The PRO LX's ±1 yard is still perfectly functional for most rounds. Plenty of golfers play great golf with that tolerance. But when you're paying $100 more for the PRO LX, you'd expect it to win the accuracy column. It doesn't.
Optics and Display
The PRO LX edges ahead on magnification — 7x versus the GX-5c's 6x. That extra power does matter on longer par-5s or anytime you're struggling to find a flag in a busy background. It's a genuine advantage.
The display situation is interesting. Leupold goes with a single bright red OLED, while Shot Scope runs a dual red/black OLED setup.
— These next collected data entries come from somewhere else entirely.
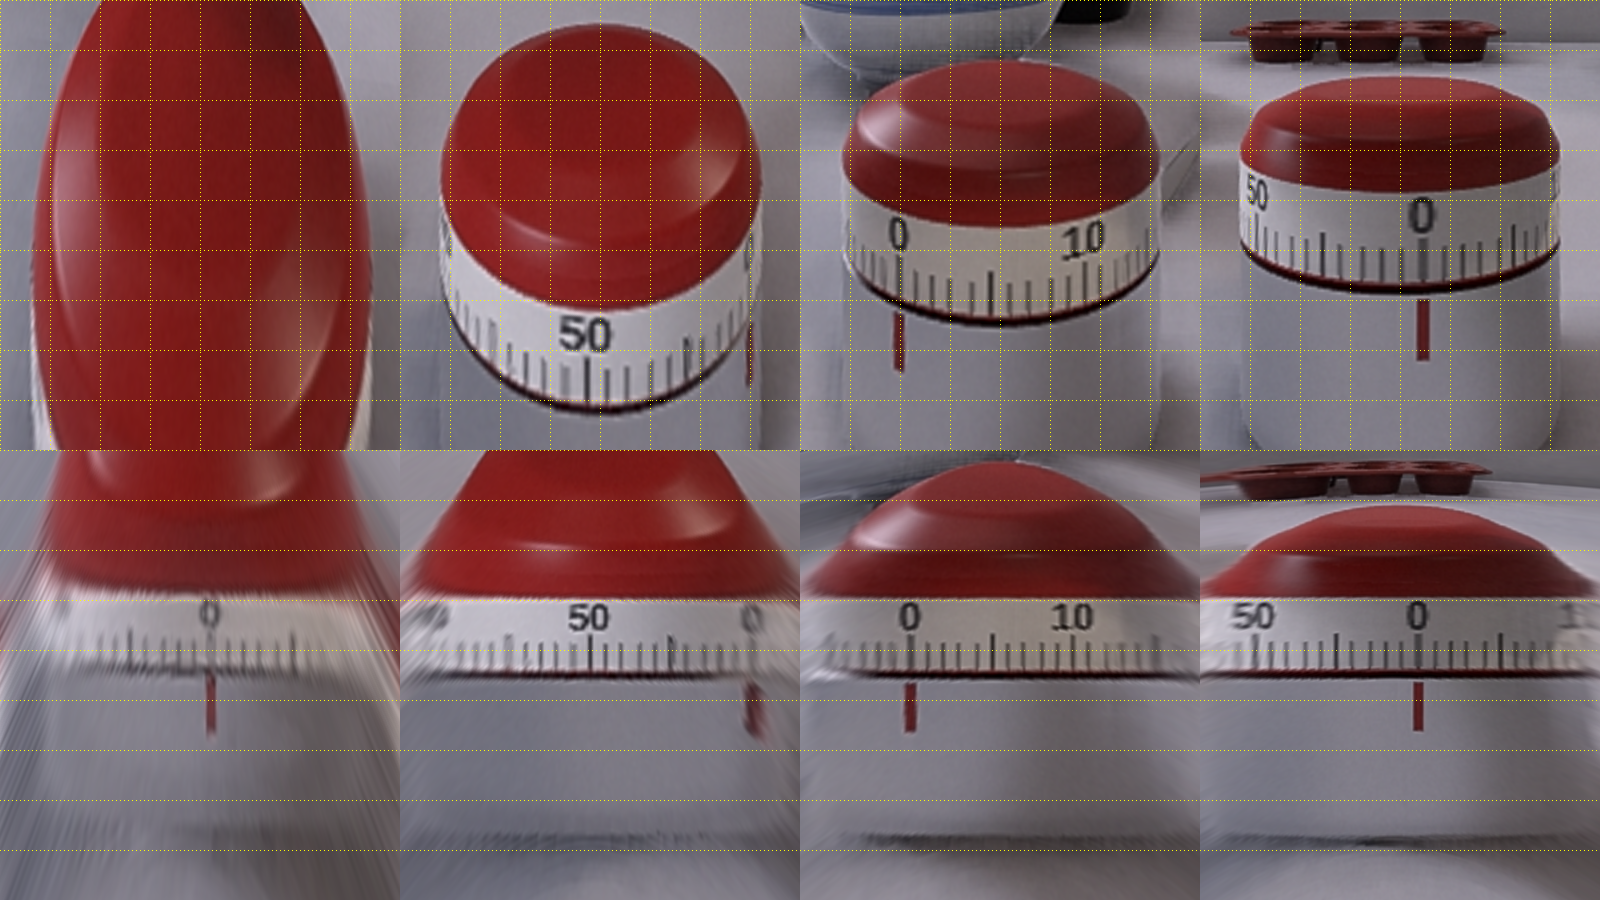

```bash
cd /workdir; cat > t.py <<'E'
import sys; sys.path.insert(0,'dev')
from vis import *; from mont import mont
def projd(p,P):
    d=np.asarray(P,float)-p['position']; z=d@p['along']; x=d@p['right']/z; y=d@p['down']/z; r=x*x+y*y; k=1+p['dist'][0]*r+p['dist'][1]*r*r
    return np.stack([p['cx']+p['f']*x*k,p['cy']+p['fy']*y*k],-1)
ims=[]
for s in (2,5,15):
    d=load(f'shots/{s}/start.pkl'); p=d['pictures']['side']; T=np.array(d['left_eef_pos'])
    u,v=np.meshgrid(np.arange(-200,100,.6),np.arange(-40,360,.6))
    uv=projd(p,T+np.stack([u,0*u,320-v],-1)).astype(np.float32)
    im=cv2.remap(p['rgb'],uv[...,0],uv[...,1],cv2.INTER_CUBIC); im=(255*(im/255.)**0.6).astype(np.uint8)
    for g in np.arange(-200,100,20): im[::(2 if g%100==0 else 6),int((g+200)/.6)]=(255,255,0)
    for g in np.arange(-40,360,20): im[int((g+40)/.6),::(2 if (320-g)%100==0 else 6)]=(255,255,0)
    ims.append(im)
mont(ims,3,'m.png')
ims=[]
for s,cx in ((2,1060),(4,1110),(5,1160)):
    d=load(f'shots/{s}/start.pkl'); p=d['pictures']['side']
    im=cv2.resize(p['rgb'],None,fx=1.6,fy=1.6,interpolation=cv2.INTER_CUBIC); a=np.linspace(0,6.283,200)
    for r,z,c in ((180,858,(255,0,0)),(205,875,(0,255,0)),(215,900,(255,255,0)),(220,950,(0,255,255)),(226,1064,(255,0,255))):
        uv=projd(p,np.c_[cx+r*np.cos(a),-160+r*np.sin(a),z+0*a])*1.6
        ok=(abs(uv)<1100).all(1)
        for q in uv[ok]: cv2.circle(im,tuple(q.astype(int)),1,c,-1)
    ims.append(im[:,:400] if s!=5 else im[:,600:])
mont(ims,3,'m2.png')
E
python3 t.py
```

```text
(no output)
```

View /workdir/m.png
In practice, both are readable, but the GX-5c's red OLED has a reputation for being sharp and clean in variable light. Seems like Shot Scope's dual-display approach is designed to give you more information on-screen at once — probably useful if you use the slope data heavily during your round.
Range and the Flag-Lock Technology
The PRO LX lists a 900-yard range. The GX-5c tops out at 700 yards reflective, 550 on trees, 450 on pins. In real-world golf, almost nobody is ranging a target at 700 yards — but if you like ranging yardage markers, hazards, or layup targets in the 500-600 yard range, the PRO LX's extra reach matters occasionally.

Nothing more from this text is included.